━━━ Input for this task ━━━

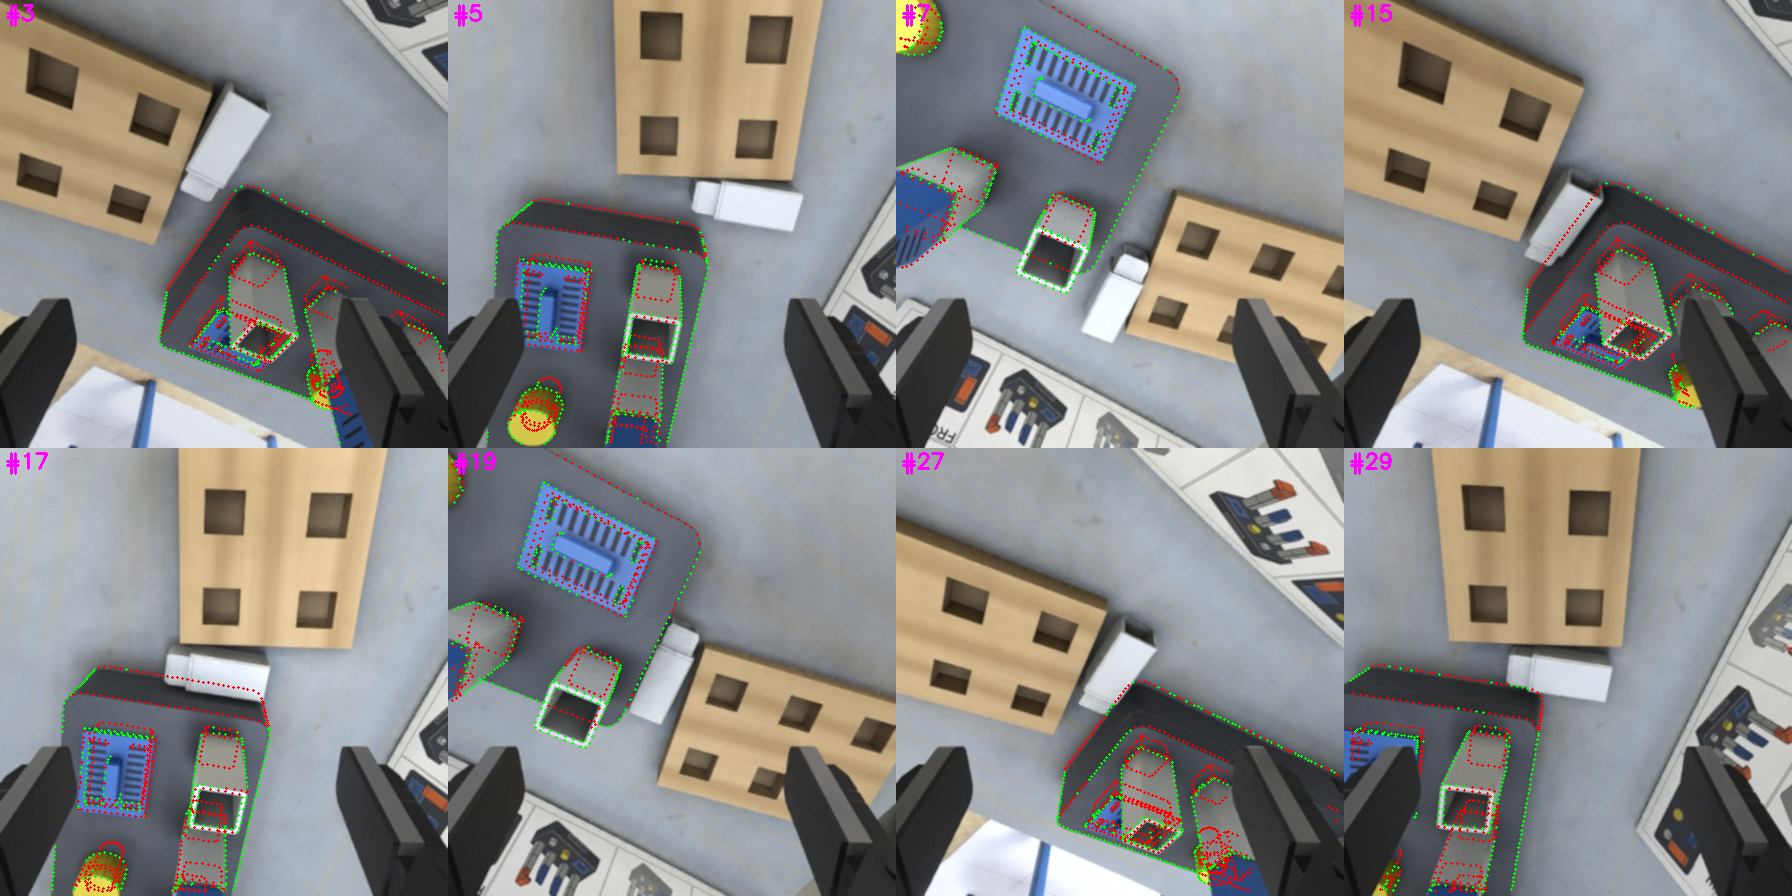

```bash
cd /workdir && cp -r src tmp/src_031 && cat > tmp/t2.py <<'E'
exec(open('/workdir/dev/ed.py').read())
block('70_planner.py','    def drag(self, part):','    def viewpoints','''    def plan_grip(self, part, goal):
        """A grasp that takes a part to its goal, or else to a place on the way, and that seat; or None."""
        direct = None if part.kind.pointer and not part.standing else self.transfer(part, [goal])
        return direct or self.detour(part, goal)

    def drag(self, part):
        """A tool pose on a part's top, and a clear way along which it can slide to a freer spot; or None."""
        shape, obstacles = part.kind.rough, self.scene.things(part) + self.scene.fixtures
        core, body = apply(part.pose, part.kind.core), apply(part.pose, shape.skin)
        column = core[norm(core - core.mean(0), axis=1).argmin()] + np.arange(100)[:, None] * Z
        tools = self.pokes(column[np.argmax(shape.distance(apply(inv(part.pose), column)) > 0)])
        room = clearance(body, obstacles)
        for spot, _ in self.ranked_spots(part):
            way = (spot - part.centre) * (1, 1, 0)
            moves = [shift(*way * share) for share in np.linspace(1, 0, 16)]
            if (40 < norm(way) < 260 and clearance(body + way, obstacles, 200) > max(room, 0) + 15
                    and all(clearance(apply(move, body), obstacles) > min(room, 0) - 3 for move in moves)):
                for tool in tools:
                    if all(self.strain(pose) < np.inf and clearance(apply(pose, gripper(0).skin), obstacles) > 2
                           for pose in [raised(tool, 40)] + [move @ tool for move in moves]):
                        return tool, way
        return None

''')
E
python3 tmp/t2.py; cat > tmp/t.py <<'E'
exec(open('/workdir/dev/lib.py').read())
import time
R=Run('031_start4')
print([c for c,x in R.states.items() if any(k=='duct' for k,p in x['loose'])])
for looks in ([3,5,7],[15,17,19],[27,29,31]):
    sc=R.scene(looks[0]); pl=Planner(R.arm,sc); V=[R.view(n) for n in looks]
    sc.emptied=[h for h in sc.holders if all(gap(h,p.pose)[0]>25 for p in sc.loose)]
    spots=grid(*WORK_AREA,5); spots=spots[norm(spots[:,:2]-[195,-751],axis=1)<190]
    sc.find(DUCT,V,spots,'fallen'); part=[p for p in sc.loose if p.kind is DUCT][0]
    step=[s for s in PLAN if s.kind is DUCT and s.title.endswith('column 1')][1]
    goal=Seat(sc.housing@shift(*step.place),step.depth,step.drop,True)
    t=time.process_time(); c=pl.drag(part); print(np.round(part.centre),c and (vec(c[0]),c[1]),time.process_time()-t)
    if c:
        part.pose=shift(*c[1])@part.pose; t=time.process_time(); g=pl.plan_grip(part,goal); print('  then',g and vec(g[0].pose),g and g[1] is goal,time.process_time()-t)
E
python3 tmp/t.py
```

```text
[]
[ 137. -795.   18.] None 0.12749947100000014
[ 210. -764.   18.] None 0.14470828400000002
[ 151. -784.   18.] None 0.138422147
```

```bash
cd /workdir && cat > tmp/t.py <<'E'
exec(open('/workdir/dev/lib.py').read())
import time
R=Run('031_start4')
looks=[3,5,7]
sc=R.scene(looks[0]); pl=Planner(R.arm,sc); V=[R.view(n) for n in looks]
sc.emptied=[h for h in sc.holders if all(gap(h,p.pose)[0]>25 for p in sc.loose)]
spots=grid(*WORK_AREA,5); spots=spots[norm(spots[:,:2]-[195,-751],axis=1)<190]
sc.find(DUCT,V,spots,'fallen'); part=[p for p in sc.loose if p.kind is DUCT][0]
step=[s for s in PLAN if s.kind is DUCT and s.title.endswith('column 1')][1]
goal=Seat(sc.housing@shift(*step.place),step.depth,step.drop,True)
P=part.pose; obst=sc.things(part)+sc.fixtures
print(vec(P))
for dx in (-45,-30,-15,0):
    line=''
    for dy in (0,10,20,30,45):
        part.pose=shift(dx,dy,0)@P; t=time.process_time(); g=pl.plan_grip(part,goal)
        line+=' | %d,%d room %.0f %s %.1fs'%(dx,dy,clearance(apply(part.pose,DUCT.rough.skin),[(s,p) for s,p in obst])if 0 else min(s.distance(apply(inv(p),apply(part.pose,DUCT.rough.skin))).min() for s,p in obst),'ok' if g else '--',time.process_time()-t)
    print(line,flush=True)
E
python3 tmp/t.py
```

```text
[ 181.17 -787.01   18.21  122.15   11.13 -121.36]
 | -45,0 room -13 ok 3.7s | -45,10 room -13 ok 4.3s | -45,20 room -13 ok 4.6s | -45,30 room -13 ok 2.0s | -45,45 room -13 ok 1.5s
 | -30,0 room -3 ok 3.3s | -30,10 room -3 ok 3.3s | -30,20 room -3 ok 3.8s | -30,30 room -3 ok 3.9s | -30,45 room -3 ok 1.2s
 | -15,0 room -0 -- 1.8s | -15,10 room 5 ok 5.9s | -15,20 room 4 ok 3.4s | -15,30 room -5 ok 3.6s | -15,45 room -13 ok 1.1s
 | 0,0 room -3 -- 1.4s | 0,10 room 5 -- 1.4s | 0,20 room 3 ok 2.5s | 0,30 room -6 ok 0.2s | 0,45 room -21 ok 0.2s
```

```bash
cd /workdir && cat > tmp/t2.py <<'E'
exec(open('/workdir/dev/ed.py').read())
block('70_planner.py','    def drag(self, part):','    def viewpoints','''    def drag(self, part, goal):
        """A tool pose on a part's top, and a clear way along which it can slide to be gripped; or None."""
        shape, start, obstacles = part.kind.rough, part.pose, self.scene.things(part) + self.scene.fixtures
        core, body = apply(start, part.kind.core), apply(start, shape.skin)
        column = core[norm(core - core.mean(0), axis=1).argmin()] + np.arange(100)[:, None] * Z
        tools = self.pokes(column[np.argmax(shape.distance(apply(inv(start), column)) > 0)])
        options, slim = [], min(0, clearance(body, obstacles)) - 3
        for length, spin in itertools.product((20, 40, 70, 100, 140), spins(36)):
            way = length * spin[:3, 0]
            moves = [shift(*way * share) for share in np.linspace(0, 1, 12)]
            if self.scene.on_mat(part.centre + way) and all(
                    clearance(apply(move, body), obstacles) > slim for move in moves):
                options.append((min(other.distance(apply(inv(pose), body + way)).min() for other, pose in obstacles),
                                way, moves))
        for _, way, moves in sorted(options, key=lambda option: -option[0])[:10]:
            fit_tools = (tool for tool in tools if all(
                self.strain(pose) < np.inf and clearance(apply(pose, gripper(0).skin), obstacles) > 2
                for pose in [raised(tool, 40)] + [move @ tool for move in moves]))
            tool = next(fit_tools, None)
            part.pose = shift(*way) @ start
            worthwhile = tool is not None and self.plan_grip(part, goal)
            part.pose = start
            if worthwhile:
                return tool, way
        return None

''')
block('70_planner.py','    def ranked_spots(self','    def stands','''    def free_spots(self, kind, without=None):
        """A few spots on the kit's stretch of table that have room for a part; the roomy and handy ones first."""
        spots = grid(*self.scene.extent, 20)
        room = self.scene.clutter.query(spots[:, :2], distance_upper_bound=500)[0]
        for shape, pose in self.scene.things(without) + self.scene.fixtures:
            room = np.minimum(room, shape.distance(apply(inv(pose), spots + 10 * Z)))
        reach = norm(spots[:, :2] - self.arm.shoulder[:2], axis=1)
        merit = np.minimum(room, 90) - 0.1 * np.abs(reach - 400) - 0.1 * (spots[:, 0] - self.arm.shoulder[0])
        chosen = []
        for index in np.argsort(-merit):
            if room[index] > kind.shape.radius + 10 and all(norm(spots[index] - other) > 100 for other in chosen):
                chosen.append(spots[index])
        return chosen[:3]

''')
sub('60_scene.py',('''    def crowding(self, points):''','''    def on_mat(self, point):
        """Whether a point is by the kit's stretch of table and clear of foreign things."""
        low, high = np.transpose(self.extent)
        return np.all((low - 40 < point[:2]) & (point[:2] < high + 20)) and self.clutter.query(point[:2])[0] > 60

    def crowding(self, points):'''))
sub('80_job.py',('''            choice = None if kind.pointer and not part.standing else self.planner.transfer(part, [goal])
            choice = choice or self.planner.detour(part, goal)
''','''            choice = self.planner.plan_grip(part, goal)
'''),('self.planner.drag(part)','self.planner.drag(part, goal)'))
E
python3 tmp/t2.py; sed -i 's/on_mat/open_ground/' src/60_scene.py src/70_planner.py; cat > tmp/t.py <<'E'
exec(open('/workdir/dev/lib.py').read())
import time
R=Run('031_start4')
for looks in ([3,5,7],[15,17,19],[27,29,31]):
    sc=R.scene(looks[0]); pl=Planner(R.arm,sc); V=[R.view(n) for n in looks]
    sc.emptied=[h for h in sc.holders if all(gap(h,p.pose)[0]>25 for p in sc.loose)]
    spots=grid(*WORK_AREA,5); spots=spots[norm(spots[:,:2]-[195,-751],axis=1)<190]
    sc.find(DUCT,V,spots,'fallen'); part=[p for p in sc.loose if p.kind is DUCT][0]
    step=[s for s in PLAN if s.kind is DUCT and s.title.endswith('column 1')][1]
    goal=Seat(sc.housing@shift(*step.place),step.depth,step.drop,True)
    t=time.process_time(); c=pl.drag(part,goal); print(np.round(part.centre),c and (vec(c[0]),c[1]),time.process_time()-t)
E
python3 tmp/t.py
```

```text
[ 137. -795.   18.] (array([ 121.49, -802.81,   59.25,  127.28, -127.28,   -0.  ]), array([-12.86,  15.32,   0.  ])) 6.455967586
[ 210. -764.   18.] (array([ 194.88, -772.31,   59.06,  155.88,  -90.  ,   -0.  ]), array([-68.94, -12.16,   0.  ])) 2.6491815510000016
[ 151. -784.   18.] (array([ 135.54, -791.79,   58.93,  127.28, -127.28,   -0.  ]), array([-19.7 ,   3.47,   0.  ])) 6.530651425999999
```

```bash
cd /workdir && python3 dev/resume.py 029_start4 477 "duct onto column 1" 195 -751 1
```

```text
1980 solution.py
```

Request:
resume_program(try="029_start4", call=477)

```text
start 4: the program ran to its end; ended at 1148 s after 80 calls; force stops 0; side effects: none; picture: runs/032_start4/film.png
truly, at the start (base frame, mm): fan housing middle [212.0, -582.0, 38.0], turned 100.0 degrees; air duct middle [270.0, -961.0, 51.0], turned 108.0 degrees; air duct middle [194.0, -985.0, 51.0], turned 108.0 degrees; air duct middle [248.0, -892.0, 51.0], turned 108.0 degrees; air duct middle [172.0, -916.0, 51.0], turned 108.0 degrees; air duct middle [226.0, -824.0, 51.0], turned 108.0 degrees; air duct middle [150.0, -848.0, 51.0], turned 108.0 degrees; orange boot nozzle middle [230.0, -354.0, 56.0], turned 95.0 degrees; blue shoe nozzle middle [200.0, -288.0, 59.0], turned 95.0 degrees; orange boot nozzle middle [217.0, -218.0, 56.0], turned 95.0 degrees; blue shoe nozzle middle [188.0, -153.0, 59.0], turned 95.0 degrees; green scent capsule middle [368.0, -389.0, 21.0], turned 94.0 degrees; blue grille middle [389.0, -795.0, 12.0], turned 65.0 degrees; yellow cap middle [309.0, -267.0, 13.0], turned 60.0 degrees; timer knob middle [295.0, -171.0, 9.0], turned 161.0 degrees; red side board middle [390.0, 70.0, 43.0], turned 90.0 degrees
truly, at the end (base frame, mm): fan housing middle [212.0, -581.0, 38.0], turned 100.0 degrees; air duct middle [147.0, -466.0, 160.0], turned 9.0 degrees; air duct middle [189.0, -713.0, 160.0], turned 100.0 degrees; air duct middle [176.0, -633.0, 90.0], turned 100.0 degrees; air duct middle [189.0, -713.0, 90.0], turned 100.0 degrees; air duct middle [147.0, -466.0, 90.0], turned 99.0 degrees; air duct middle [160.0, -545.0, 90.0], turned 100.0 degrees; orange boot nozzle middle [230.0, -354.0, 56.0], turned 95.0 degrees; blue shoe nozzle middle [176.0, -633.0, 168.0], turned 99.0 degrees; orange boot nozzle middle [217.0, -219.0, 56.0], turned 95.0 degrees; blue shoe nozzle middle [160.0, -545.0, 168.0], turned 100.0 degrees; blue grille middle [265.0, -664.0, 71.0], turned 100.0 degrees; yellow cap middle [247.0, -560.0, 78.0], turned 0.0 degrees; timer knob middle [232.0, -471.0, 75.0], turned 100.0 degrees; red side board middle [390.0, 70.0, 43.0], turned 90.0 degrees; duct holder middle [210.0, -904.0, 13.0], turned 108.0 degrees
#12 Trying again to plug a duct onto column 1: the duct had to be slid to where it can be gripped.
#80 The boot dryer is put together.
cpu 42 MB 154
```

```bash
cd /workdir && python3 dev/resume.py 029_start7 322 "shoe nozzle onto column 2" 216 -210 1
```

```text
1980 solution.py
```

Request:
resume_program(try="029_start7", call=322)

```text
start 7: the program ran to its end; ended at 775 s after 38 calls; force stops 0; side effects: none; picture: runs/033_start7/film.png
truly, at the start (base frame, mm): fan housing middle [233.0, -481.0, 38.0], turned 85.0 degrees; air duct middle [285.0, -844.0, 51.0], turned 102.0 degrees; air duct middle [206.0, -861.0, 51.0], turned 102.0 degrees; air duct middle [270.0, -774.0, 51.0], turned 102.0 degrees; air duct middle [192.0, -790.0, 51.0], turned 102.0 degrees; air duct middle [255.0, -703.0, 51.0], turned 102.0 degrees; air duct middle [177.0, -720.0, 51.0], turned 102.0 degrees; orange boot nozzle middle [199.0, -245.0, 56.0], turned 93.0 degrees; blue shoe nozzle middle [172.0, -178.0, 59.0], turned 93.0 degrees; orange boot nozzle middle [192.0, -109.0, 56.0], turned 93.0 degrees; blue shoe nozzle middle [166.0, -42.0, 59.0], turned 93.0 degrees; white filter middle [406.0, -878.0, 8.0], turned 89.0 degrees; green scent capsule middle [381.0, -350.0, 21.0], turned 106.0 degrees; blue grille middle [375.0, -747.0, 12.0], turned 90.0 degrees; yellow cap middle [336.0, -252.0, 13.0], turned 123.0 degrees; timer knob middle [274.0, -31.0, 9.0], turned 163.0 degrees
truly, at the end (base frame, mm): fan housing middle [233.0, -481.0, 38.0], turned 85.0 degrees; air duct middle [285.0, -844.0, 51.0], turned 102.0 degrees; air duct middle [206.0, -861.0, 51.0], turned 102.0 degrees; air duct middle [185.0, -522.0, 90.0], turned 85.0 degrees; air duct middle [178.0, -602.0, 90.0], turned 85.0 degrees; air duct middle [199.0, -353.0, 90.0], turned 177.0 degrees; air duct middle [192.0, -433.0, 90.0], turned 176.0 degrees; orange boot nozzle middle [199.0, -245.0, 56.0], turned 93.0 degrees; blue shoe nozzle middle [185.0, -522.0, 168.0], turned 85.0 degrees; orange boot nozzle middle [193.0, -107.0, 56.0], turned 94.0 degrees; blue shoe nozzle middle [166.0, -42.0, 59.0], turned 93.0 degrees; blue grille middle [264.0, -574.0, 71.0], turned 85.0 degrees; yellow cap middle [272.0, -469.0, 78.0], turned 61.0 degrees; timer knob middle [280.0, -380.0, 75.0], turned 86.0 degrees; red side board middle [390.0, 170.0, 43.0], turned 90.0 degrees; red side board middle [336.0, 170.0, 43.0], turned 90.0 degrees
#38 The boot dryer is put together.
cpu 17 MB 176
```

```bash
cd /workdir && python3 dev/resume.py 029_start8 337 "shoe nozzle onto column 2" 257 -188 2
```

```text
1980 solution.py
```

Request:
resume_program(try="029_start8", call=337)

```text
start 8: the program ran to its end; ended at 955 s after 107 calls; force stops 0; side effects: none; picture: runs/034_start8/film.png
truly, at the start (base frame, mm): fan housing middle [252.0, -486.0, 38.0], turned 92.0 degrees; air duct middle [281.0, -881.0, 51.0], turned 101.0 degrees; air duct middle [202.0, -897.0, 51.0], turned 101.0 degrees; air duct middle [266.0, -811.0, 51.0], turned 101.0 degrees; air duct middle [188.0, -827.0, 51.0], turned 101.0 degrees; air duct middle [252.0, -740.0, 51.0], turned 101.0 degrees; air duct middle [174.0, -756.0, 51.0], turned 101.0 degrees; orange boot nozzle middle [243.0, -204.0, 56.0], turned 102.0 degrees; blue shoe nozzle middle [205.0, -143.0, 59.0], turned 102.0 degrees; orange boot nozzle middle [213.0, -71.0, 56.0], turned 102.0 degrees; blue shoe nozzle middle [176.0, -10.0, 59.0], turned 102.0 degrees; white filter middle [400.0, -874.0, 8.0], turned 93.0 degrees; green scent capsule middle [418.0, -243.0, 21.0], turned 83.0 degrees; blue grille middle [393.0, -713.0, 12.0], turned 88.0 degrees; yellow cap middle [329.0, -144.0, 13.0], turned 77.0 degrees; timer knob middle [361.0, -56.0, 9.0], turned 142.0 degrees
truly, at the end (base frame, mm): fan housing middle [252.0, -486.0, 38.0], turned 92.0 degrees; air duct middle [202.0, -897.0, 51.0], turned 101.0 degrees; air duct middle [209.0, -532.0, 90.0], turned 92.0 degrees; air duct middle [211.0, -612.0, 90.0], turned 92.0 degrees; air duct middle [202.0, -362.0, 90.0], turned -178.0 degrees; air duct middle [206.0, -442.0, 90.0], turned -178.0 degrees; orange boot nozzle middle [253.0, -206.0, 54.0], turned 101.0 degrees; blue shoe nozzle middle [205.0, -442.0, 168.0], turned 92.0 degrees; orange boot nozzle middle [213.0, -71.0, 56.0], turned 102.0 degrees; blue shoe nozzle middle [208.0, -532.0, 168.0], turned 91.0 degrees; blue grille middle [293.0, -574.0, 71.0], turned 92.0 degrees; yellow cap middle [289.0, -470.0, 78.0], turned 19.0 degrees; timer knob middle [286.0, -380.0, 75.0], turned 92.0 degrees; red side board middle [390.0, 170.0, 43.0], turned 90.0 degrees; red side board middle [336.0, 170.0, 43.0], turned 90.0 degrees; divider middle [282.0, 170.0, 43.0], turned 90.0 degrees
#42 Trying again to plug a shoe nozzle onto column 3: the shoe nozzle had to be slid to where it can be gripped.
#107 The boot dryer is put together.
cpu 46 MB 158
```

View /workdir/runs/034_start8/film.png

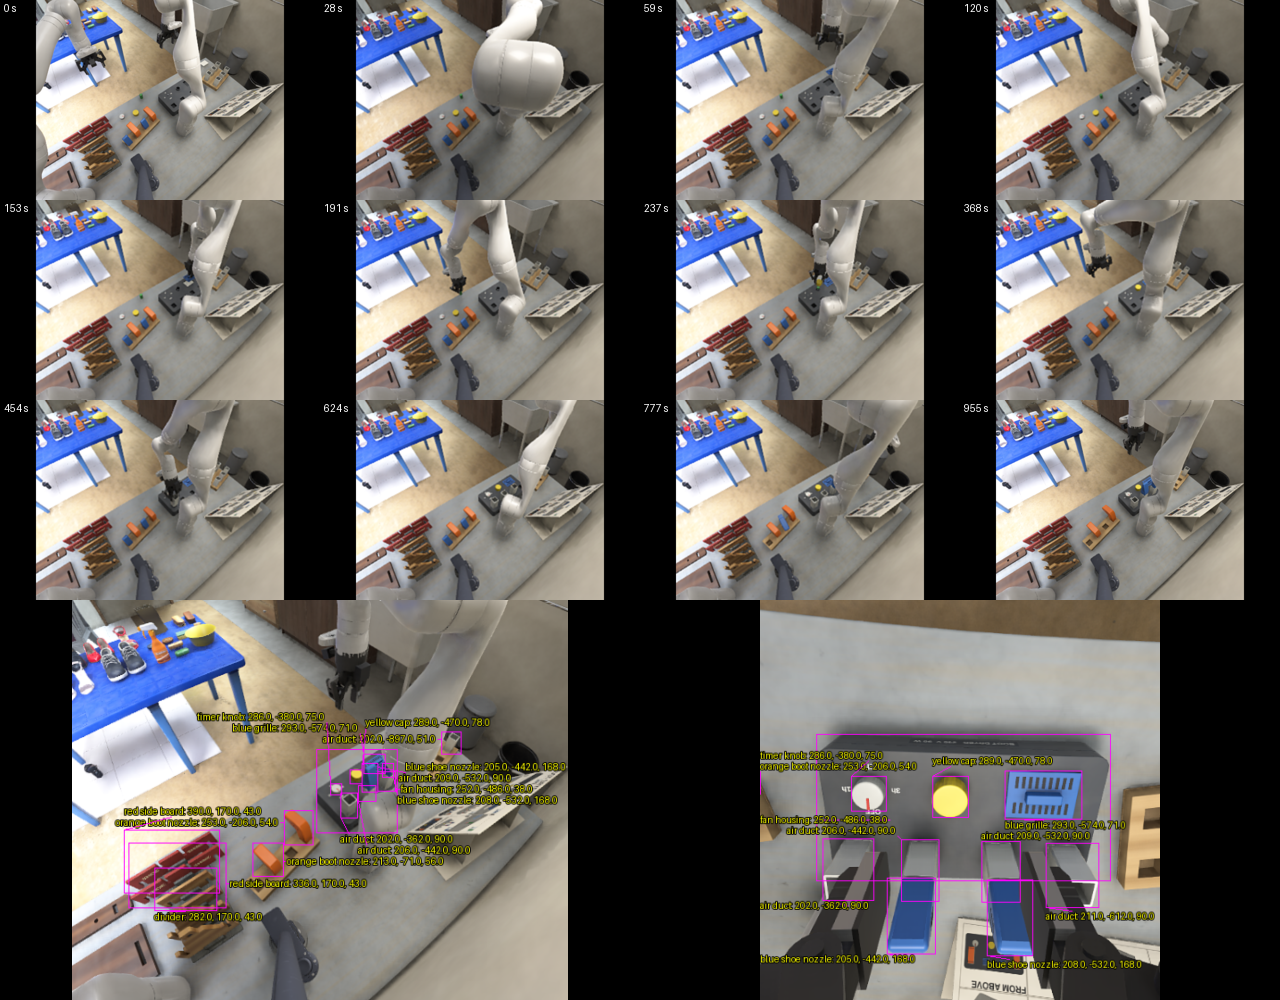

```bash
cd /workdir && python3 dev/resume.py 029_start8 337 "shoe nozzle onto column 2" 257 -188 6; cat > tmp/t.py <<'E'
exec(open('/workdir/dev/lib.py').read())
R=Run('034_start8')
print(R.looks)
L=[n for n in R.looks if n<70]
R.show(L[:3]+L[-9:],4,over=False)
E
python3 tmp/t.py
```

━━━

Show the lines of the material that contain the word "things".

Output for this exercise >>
        shape, obstacles = part.kind.rough, self.scene.things(part) + self.scene.fixtures
P=part.pose; obst=sc.things(part)+sc.fixtures
        shape, start, obstacles = part.kind.rough, part.pose, self.scene.things(part) + self.scene.fixtures
        for shape, pose in self.scene.things(without) + self.scene.fixtures:
        """Whether a point is by the kit's stretch of table and clear of foreign things."""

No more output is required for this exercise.